Reply to  soulsurfer
July 25, 2017 9:44 pm

SoulSurfer writes: “BS: because neither has 1.5 dollars. One has 1 the other has 2. And that’s all there is to it.”
That’s not really an example of averaging averages Soul, it’s an example of making repeated measures of two different things (Jim and Joe), then averaging those measures to make assumptions about either one’s financial condition. Kip draws attention to this very significant problem in the opening remarks of his article, where he says:

Averaging averages is only valid when the sets of data — groups, cohorts, number of measurements — are all exactly equal in size (or very nearly so), contain the same number of elements, represent that same area, same volume, same number of patients, same number of opinions and, as with all averages, the data itself is physically and logically homogenous (not heterogeneous) and physically and logically commensurable (not incommensurable). [if this is unclear, please see Part 1 of this series.]

emphasis mine
The important part WRT your observations about Jim and Joe is emphasized; Jim and Joe aren’t homogeneous.
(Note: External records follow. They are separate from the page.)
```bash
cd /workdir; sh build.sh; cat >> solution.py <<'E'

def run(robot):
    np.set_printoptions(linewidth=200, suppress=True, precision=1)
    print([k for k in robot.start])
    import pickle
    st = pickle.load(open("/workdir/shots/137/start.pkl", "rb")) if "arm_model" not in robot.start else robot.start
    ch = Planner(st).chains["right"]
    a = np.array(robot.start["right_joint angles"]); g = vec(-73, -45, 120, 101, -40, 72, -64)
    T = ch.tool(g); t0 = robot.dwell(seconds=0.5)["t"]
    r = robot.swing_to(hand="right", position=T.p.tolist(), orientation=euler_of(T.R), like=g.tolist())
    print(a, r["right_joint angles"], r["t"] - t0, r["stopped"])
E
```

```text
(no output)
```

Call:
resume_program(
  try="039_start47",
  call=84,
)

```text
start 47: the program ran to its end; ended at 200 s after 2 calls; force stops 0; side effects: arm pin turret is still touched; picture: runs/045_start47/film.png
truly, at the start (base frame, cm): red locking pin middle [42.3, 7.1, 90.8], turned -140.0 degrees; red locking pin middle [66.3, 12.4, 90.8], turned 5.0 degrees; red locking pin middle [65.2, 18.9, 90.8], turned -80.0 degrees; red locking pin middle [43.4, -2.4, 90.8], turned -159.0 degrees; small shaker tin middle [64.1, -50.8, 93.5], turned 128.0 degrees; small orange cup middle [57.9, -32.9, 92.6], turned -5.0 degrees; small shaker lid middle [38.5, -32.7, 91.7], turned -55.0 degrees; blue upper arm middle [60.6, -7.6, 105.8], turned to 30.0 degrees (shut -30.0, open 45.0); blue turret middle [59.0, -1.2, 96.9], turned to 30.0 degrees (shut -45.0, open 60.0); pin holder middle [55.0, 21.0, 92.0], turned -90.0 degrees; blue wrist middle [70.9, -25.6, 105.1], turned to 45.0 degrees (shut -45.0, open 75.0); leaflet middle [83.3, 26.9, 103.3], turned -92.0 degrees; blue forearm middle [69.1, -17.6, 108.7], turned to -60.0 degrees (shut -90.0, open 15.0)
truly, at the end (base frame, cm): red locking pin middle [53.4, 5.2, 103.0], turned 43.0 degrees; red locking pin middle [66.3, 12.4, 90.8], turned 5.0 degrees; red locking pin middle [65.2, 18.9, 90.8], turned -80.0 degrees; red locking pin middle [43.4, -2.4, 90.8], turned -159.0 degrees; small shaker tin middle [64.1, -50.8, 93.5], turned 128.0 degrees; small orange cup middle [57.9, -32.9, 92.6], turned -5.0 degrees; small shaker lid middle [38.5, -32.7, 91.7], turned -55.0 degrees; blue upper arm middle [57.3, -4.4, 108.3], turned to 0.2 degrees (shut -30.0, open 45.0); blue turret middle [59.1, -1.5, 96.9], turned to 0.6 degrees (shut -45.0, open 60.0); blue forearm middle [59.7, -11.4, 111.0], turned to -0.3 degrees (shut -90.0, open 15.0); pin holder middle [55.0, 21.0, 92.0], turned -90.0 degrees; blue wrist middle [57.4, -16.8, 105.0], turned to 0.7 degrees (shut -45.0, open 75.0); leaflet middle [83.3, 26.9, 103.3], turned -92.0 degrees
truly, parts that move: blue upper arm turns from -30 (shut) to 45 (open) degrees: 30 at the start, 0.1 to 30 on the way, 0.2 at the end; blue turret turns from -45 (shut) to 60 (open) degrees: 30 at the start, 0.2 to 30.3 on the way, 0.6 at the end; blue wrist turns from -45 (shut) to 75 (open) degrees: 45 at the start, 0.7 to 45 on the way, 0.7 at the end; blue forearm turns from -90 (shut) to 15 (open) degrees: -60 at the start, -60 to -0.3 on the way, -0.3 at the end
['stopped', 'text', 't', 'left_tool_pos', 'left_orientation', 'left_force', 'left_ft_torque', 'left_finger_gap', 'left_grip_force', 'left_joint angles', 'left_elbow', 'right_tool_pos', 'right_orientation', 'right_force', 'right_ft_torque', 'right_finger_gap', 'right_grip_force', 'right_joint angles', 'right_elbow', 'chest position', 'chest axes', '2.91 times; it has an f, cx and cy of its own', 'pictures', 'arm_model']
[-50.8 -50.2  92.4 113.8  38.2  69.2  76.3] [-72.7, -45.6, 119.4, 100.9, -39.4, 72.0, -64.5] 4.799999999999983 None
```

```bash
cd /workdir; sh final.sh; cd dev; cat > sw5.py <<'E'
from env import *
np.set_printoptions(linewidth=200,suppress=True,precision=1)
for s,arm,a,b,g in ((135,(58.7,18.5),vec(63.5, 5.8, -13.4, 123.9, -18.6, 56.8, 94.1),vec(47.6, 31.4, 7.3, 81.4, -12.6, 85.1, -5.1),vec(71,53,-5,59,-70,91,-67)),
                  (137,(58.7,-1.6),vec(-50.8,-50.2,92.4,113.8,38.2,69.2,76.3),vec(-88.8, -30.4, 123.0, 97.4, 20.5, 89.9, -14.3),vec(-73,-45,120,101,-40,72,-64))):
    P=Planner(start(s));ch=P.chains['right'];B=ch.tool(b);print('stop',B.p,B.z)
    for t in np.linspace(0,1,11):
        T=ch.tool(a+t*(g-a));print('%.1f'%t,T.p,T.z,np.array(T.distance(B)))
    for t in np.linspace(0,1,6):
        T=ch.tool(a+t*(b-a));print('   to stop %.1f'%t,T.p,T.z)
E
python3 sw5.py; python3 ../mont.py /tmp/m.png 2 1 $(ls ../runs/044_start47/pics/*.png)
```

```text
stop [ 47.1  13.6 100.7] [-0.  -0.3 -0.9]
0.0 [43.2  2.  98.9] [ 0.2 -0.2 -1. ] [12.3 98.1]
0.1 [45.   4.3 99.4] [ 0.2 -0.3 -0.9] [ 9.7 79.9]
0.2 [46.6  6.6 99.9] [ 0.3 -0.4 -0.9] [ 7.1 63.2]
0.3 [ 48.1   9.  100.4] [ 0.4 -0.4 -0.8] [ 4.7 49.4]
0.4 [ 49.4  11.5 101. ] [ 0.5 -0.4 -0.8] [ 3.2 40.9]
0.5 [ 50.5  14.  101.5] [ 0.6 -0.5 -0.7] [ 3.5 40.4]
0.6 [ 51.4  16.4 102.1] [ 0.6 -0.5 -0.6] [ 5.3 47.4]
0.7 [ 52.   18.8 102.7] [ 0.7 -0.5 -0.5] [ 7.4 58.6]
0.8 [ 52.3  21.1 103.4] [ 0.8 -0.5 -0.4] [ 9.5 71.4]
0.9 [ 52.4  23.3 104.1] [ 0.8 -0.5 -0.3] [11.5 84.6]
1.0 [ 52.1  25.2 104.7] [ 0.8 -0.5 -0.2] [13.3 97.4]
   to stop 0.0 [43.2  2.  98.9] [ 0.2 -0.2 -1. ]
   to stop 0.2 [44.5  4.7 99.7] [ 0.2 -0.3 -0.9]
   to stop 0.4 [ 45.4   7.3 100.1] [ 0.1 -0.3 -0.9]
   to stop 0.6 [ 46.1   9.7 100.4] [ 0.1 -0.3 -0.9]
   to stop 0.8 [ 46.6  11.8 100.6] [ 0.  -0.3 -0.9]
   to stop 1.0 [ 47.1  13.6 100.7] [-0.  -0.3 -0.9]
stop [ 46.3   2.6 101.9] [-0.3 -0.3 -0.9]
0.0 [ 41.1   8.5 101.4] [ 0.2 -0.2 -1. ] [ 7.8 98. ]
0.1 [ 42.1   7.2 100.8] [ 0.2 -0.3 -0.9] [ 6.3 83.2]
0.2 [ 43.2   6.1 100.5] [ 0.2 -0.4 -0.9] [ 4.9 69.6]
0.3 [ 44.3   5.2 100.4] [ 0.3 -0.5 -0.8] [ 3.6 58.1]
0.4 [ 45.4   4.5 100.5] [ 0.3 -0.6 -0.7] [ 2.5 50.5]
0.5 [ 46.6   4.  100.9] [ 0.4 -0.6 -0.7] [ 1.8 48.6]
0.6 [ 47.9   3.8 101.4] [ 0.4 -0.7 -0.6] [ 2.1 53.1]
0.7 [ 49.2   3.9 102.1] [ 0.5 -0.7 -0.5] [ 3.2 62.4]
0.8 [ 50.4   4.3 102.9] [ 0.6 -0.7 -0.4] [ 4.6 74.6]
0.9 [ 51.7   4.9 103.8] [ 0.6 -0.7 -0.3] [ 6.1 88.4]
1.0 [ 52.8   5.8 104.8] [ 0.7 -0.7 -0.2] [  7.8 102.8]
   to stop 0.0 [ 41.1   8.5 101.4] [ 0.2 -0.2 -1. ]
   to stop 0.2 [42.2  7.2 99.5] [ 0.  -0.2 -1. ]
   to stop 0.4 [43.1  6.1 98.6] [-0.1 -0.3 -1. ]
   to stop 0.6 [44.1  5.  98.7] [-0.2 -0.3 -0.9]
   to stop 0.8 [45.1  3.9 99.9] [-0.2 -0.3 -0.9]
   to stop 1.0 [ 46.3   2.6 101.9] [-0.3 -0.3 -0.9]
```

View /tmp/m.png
Neither are any two measures of different climate model outputs, or different temperature measurement stations in different locations.
It isn’t valid to take the same measure of two different things and then subsequently pretend they are measures of the same thing, then imply it’s OK to average. It isn’t. Ever.

Reply to  Bartleby
July 25, 2017 10:09 pm

My point is that If averages don’t exist then certainly averages of averages don’t either.

Reply to  Bartleby
July 25, 2017 10:38 pm

Soul, I believe that’s called a tautology? 🙂
It would be difficult to accept the idea averages “don’t exist”. Certainly they do and in many examples they convey meaningful (pun intended) information. I’m sorry you disagree with that position, but it’s mine and you’ve done nothing to change it. I think we have reached an impasse.

Robin Edwards
July 26, 2017 2:55 am

I have written a longish comment, which would not post, and which has been lost somewhere. Really annoyiing.

Editor
Reply to  Kip Hansen
July 26, 2017 7:18 pm

[snipped]
Moderator — this comment left by someone spoofing the author’s name. Kip

gary gulrud
August 5, 2017 8:14 am

I enjoyed this series. In the future perhaps something on the improbability of improving data via statistical manipulation?